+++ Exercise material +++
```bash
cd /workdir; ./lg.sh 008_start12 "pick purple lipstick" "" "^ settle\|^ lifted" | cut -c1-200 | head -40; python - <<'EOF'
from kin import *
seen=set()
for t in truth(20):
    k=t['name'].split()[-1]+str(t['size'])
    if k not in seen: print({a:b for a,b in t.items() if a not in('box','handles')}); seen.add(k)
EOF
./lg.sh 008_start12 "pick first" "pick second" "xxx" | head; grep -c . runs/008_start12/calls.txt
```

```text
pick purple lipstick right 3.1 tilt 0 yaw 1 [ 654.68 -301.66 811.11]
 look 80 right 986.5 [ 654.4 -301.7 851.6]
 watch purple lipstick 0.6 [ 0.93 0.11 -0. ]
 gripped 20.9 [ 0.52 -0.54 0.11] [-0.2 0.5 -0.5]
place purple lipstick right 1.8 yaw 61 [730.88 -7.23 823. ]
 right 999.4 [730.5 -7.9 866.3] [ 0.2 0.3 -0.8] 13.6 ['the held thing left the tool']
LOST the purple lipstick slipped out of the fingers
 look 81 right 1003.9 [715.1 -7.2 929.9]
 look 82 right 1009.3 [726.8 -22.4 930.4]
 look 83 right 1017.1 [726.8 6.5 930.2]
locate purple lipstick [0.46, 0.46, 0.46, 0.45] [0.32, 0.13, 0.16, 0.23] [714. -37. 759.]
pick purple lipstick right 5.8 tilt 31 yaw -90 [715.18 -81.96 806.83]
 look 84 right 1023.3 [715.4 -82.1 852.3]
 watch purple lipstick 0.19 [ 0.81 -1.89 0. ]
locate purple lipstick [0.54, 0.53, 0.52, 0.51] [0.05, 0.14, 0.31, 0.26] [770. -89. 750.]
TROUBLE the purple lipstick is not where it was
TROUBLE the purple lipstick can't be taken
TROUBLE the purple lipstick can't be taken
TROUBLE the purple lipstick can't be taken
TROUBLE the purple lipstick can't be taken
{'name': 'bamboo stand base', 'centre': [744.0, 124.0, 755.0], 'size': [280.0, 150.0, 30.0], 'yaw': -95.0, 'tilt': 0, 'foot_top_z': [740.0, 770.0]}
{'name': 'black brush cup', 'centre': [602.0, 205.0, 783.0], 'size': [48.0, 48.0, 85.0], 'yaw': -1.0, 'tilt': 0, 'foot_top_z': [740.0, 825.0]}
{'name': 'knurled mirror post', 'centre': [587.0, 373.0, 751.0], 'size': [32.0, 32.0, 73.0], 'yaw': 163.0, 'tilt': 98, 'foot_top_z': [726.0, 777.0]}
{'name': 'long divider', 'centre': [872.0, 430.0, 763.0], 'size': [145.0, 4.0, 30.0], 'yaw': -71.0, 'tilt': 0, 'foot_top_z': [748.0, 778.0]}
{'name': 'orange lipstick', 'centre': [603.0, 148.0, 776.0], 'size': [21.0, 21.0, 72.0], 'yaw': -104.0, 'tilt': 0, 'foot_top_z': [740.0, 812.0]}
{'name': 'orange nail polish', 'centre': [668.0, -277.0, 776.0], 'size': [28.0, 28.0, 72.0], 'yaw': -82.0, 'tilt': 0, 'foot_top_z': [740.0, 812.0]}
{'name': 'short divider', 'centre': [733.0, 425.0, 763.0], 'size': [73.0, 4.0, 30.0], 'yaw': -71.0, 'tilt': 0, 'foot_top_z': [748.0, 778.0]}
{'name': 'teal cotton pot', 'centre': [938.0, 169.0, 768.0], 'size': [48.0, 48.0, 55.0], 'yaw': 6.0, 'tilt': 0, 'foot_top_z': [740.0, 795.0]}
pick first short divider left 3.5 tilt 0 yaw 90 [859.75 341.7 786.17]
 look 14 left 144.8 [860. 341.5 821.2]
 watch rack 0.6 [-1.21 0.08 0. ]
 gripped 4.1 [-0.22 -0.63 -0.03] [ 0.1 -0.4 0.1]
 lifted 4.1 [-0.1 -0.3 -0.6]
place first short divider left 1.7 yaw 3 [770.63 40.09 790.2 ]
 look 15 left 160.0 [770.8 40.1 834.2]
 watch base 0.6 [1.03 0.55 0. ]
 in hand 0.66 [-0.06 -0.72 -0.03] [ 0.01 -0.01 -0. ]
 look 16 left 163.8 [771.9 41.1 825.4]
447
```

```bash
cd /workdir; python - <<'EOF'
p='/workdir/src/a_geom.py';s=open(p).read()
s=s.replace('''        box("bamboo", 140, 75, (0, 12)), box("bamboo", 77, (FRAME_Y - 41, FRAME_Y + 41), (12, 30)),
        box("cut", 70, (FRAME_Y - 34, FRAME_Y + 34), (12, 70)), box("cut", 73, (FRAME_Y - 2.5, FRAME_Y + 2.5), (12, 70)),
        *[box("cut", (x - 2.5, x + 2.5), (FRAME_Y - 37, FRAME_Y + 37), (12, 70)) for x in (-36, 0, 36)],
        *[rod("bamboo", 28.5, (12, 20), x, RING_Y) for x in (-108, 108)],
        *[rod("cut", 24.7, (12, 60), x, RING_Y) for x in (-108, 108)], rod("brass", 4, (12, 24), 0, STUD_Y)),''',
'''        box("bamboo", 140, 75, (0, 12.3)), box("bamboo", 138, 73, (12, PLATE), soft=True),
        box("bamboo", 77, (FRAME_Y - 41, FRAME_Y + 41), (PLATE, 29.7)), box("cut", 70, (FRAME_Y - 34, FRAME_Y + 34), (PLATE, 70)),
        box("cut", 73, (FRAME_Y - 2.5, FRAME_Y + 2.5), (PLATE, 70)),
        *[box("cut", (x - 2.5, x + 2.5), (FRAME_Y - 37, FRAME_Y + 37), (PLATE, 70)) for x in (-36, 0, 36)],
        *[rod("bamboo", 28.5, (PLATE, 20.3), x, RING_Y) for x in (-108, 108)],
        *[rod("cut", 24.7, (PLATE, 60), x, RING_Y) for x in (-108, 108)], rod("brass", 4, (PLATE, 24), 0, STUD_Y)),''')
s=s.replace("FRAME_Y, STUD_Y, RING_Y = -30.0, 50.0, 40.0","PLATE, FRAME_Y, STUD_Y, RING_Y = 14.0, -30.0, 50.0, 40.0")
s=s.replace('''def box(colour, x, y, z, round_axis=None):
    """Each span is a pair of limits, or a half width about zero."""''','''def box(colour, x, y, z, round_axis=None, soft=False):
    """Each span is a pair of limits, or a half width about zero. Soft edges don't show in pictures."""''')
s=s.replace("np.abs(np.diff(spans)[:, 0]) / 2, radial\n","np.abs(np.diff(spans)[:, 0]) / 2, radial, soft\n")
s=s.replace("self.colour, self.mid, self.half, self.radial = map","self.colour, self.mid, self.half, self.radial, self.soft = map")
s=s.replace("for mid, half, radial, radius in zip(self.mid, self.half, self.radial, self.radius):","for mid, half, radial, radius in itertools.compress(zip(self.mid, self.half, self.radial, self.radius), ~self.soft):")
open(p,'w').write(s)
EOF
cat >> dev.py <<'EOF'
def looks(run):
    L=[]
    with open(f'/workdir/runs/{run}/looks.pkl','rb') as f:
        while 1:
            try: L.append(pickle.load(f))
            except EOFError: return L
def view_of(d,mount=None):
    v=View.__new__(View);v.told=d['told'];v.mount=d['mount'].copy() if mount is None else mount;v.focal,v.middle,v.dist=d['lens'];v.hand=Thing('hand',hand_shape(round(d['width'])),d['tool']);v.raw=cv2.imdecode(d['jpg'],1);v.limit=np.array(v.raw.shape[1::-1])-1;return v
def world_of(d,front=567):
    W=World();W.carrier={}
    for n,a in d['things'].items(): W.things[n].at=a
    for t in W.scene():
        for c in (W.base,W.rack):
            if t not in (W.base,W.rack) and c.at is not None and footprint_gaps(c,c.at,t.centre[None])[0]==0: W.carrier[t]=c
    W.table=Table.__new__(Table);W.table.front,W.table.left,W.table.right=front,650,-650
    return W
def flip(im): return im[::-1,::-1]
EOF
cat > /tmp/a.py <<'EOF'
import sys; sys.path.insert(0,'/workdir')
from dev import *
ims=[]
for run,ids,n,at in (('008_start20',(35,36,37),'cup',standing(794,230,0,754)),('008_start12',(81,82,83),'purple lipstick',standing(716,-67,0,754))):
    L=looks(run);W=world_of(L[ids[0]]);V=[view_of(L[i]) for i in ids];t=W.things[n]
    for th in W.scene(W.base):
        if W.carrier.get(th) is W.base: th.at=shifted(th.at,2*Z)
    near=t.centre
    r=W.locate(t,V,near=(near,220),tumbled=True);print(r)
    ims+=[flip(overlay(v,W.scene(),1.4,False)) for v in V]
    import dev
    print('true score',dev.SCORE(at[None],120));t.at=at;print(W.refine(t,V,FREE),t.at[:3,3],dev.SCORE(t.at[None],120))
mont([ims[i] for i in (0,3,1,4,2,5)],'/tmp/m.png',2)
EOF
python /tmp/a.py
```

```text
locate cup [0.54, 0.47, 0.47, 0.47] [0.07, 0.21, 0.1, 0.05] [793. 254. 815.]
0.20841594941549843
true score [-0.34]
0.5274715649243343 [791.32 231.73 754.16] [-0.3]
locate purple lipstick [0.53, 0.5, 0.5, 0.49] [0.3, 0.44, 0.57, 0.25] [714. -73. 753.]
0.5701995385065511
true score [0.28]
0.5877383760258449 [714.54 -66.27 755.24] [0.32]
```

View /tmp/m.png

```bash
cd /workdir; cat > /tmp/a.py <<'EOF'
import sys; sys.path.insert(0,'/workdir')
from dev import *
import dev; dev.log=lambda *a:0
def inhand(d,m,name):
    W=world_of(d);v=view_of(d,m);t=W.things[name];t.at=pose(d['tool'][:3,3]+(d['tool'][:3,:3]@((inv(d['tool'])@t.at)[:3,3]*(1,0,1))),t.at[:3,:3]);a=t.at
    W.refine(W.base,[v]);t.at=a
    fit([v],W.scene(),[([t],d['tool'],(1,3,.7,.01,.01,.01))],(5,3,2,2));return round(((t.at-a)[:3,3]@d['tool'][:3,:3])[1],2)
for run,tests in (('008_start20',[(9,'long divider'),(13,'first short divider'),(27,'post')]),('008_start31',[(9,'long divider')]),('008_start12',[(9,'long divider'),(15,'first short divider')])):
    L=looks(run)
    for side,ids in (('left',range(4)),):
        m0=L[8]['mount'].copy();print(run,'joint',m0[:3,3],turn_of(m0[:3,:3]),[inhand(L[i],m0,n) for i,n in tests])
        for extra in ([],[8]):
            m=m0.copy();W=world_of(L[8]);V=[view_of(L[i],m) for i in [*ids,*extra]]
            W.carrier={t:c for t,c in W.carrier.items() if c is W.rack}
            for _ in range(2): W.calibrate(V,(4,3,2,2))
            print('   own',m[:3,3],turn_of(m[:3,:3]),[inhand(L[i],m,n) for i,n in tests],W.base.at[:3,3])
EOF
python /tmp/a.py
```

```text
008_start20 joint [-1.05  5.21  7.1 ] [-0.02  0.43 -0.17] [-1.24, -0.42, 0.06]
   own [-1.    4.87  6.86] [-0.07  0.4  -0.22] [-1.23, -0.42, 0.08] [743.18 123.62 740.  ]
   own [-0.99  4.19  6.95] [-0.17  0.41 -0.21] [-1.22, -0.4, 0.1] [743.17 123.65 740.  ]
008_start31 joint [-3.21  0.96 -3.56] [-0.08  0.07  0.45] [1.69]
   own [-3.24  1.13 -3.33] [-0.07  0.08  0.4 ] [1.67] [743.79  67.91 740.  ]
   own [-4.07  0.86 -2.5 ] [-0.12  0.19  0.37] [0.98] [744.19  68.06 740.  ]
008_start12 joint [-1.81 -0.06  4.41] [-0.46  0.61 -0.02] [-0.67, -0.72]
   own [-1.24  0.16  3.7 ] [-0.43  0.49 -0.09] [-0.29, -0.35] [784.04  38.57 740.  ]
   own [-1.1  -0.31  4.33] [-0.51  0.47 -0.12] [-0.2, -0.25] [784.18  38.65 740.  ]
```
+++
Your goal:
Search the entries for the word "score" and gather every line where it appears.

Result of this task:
    print('true score',dev.SCORE(at[None],120));t.at=at;print(W.refine(t,V,FREE),t.at[:3,3],dev.SCORE(t.at[None],120))
true score [-0.34]
true score [0.28]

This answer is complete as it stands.